582a Computational Approaches for Prediction of Cross Reactivity in Human Protein Kinome

Sridhar Maddipati1, Ariel Fernandez2, and Sangtae Kim1. (1) School of Chemical Engineering, Purdue University, 480 Stadium Mall Dr., West Lafayette, IN 47906, (2) Bioenegineering, Rice University, 6100 Main Street, Houston, TX 77005

Protein kinases are central targets for drug-based treatment of diseases such as cancer, diabetes and arthritis. However, recent high throughput screening data [1] reveals that most kinase inhibitors of pharmacological relevance exhibit high cross reactivity. This cross reactivity might be desirable in particular therapeutic contexts, i.e., when the inhibitory impact spreads exclusively over targets of clinical interest, but it frequently leads to toxic side effects since kinases play a critical role in many cell signaling events. Progress in drug development thus faces challenges due to undesirable cross-reactivity and difficulties in modulating selectivity, both consequences of fold conservation. Kinase inhibitors target the ATP binding pocket in the kinases, which is highly conserved across the entire human kinome. Hence there is a need for assessing apriori the cross reactivity of different kinases based on their structure and sequence attributes.

Here we present a structure-based predictor of cross reactivity and validate it against affinity fingerprinting of the kinases. The predictor assesses protein environments of binding pockets, compares patterns of packing defects, in the form of hydrogen bonds which are not sufficiently wrapped by the hydrophobic groups and are thus prone to attack by water. The packing defects are sticky and are typically not conserved across homologs, making them ligand-anchoring sites potentially important to enhance selectivity [2]. We introduced a packing distance in kinase space based on the differences in the arrangement of packing defects and this packing based metric is conclusively shown to be equivalent to pharmacological distance generated by comparing affinity fingerprintings [3]. We also perform a hierarchical clustering of PDB-reported kinases and partition the kinase space according to their packing differences. Further, we show some experimental evidence for drug redesign of imatinib (Gleevec®) to sharpen and redirect its inhibitory impact. Thus, this tool should prove useful to target clinically relevant regions of the pharmacokinome, as our experimental assays reveal.

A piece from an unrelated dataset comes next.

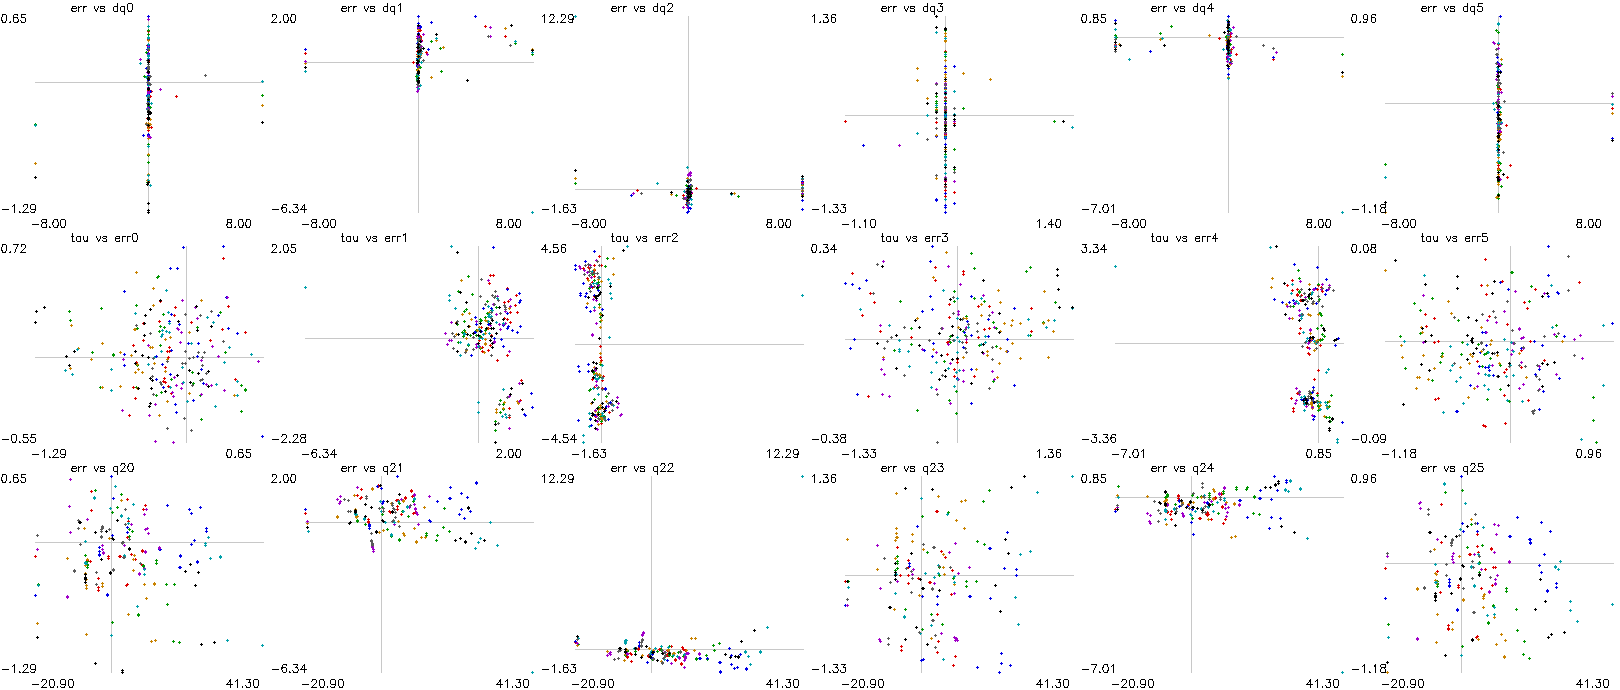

Since the computation of packing based metric relies on the availability of the protein structures, we are currently investigating the generalization of packing metric to an equivalent sequence based metric to infer cross reactivity across kinases for which structures are not available and thus extend our predictor to the entire human kinome.

1. Fabian, M.A. et al. A small molecule kinase interaction map for clinical kinase inhibitors. Nat. Biotechnol. 23, 329–336 (2005).

2. Ariel Fernandez, Incomplete Protein Packing as a Selectivity Filter in Drug Design. Structure. 13, 1829-1836 (2005).

3. Ariel Fernández, Sridhar Maddipati, The a-priori inference of cross reactivity for drug targeted kinases. (Accepted in J. Med. Chem.).